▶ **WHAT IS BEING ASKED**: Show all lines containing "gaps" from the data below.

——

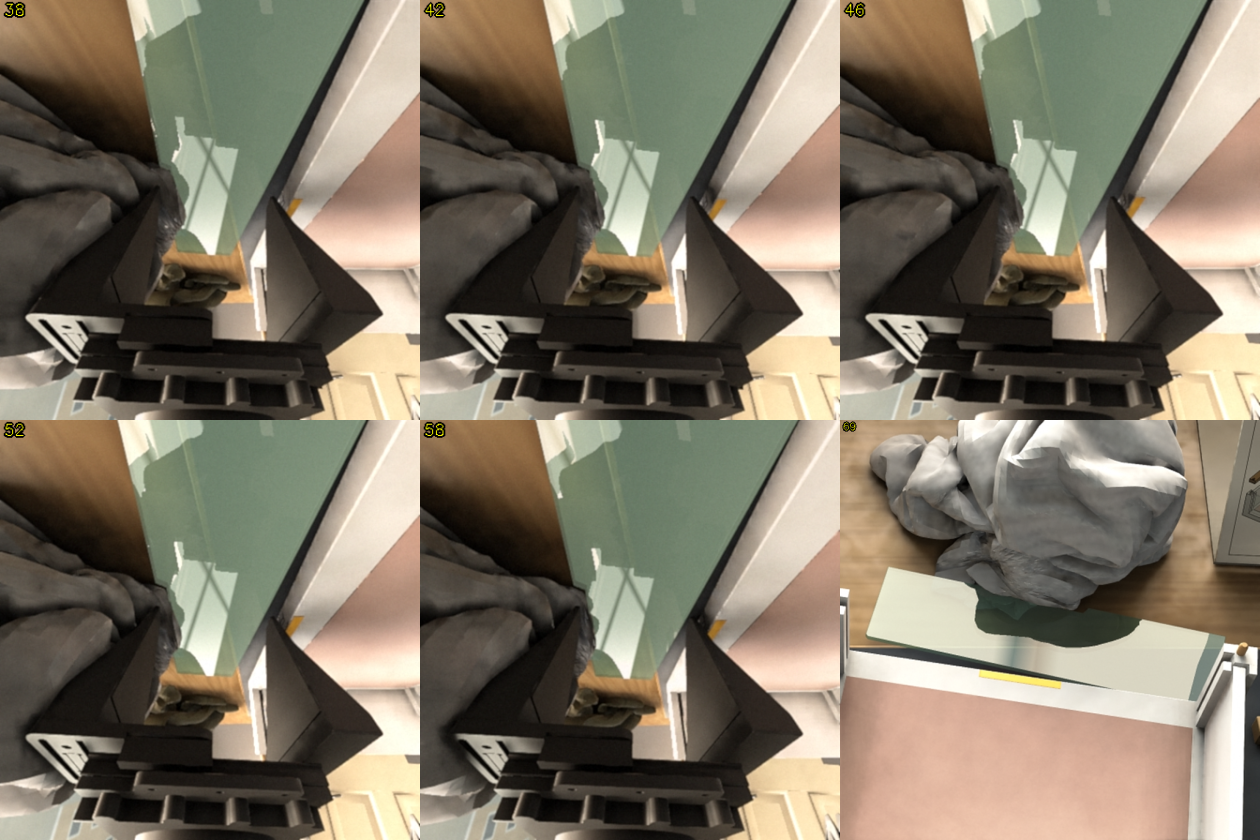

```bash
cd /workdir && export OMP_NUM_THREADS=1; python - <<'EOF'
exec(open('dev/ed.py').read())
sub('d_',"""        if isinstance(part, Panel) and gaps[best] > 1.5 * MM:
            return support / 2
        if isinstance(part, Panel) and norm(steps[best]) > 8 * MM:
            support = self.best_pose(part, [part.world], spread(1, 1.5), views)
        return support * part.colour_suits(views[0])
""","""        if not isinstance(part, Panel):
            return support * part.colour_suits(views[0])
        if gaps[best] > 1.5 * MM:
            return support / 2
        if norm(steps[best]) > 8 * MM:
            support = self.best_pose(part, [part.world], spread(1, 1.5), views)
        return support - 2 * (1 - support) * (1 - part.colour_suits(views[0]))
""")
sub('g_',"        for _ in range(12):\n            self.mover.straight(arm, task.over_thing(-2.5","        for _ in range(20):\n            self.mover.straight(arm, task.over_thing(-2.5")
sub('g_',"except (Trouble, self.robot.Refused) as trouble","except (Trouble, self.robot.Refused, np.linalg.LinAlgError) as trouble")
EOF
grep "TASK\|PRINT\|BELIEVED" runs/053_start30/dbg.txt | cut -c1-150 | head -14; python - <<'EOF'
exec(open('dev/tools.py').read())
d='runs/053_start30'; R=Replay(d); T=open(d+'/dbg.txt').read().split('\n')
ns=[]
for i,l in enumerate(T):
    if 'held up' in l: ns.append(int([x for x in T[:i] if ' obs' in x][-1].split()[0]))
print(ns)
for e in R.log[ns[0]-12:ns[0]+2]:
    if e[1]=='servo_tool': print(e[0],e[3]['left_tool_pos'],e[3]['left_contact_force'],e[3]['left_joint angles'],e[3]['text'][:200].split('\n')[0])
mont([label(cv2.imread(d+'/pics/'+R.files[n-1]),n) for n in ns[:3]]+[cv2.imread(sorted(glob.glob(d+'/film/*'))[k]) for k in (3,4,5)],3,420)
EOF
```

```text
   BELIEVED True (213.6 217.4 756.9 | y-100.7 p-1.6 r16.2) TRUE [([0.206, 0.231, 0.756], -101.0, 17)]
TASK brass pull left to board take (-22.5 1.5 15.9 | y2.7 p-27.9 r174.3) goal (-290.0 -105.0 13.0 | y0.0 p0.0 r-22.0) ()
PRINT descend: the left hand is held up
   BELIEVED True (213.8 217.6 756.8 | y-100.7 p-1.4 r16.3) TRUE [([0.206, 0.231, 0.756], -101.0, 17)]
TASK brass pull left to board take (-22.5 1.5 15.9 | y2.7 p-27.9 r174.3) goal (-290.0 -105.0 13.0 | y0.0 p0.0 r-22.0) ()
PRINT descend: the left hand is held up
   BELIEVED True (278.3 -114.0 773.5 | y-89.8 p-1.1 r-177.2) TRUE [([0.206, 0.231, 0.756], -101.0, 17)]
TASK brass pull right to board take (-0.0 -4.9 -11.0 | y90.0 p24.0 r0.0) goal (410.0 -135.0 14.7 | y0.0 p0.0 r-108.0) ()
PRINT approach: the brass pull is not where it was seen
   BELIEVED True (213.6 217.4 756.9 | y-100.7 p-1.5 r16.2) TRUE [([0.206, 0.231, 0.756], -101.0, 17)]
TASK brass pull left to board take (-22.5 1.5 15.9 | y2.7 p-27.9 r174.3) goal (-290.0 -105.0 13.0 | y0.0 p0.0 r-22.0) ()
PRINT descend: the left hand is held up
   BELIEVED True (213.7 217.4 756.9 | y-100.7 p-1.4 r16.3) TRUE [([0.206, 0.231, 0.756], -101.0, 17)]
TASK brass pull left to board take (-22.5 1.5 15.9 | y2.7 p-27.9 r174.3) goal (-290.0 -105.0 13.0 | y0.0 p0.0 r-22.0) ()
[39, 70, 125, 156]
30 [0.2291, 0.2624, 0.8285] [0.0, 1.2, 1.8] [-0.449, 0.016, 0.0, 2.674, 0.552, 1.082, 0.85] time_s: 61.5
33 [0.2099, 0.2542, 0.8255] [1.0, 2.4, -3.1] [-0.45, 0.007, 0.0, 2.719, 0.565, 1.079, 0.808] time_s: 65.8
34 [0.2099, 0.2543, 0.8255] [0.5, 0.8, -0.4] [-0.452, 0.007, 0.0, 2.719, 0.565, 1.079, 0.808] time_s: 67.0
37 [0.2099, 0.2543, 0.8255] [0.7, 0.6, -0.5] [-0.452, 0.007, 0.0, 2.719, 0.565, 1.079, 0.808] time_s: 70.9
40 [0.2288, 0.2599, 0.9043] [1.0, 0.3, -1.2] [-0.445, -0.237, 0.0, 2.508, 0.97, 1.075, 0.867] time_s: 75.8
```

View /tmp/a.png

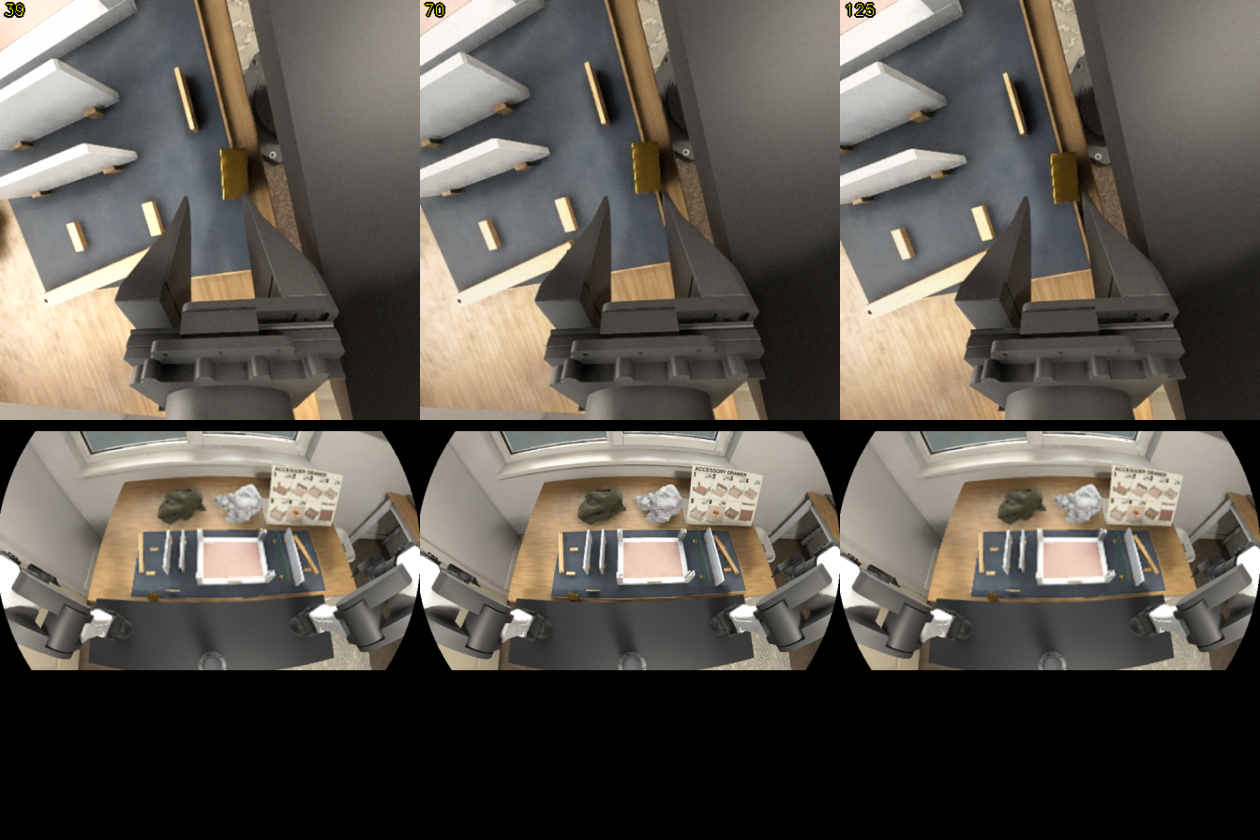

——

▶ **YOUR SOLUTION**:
sub('d_',"""        if isinstance(part, Panel) and gaps[best] > 1.5 * MM:
        if gaps[best] > 1.5 * MM:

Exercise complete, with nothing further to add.